Seorang sumber mengkonfirmasi laporan di Financial Times mengenai eksekutif di bank Swiss menghabiskan sebagian besar akhir pekan berusaha menenangkan pemangku kepentingan utama tentang kekuatan keuangannya. Seorang juru bicara Credit Suisse menolak berkomentar.
Pada memo pekan lalu kepada staf, Koerner percaya kalau tidak membingungkan mengenai kinerja saham sehari-hari dengan basis modal yang kuat dan posisi likuiditas bank. Ia mengatakan, ada banyak pernyataan faktual tidak akurat yang dibuat di media, tetapi mendesak staf tetap berkomitmen menjelang rencana transformasi yang diumumkan pada 27 Oktober 2022.
“Kami sedang proses membentuk kembali Credit Suisse untuk masa depan jangka panjang berkelanjutan, dengan potensi yang signifikan untuk menciptakan valuasi,” ujar dia, dikutip dari BBC, Selasa, (4/10/2022).
"Saya yakin kami memiliki apa yang diperlukan untuk berhasil,” ia menambahkan.
Saham Credit Suisse telah tergelincir selama setahun terakhir di tengah ketakutan atas posisi keuangan bank. Pada Juli 2022, bank mengumumkan tinjauan strategi dan mengganti Chief Executive Thomas Gottstein dengan Ulrich Koerner.
Hadapi Sejumlah Skandal
Adapun Credit Suisse memiliki kantor pusat di London dan mempekerjakan 5.500 karyawan di Inggris. Menurut Reuters, Bank of England sedang memantau situasi bersama dengan regulator Swiss FINMA. Bank of England menolak berkomentar.
Chief Executive Credit Suisse menegaskan kalau bank tetap kokoh dan stabil seperti Matterhorn. Namun, masalahnya adalah dari luar tidak terlihat seperti itu, dan persepsi itu penting, demikian mengutip BBC.
Bank telah hadapi sejumlah skandal. Kehilangan miliaran dolar AS karena runtuhnya Archegos Capital Management, tertekan imbas pinjaman ke perusahaan keuangan Greensill Capital yang bangkrut, dan didenda ratusan juta karena keterlibatannya dalam skandal pinjaman di Mozambik.
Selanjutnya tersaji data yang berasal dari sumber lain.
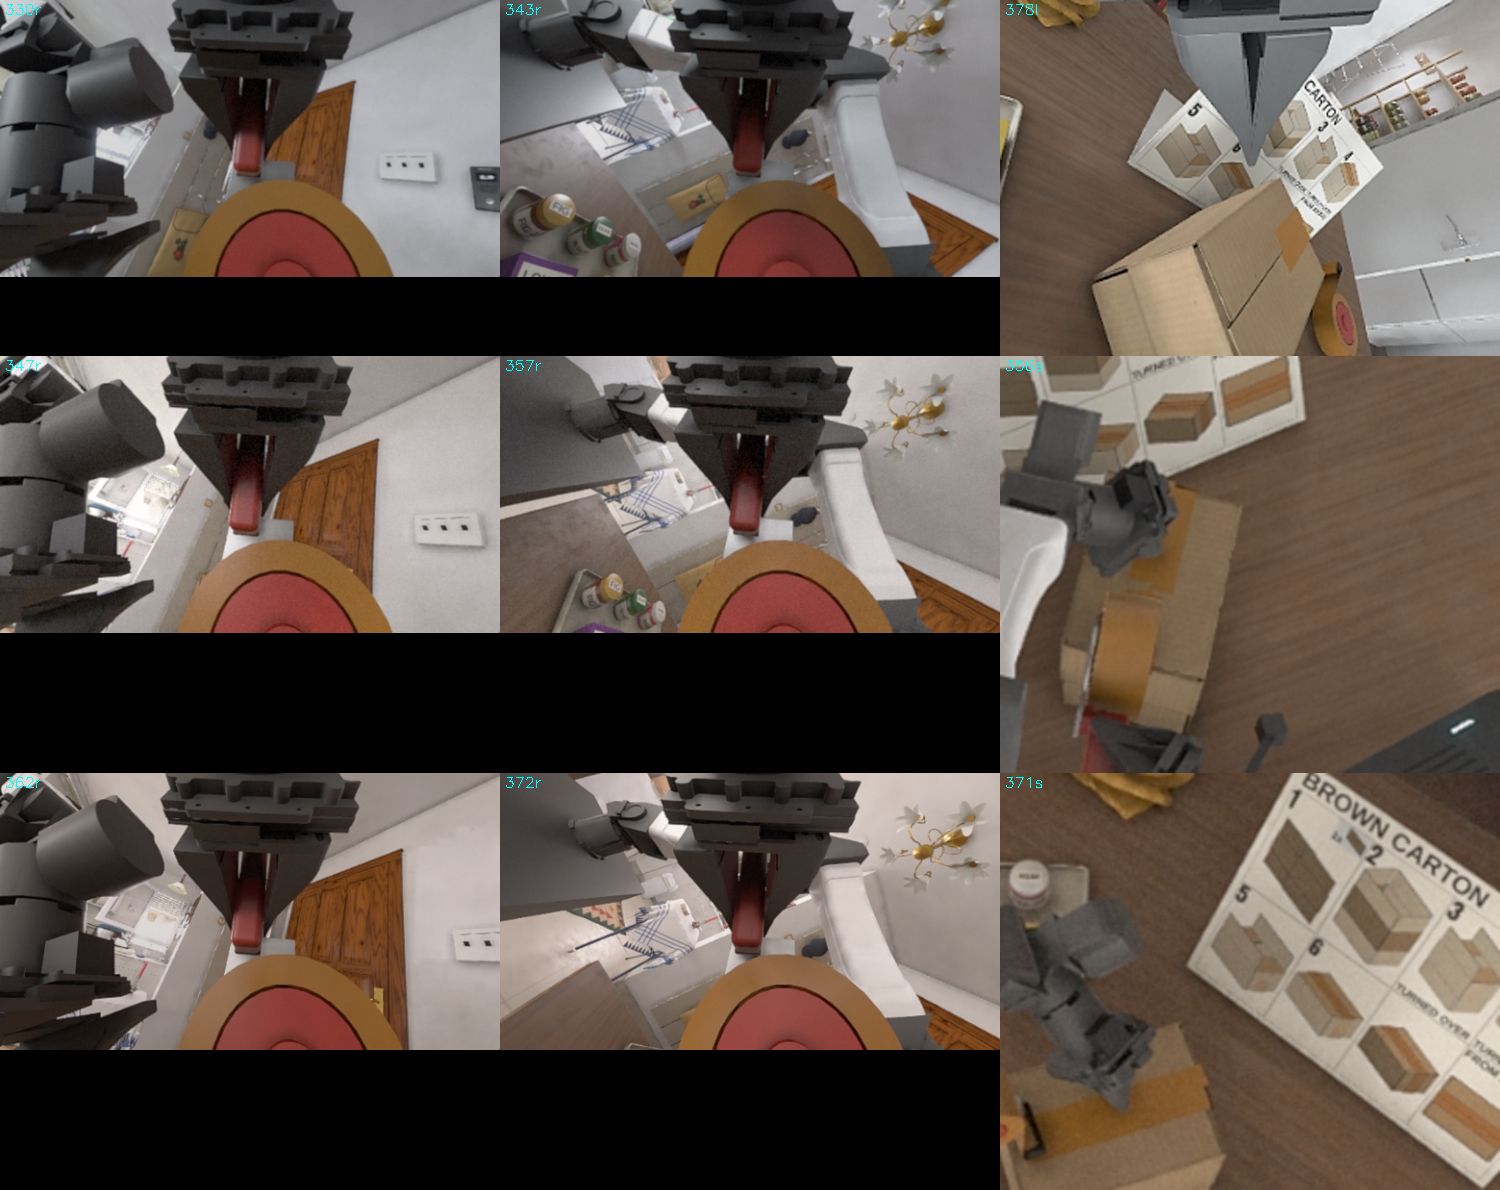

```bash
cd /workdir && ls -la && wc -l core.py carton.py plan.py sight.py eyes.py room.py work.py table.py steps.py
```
Ulrich Koerner akan menerapkan perombakan besar-besaran pada unit perbankan investasi. Ia akan ungkap rencananya akhir bulan ini. Namun, pergerakan pasar menunjukkan beberapa investor percaya bank kehabisan uang tunai.
Koerner klaim semuanya baik-baik saja, dan telah menulis surat kepada staf Credit Suisse untuk meyakinkan tentang fakta itu. Masalahnya memo itu sendiri telah memicu spekulasi lebih lanjut tentang kesehatan bisnis.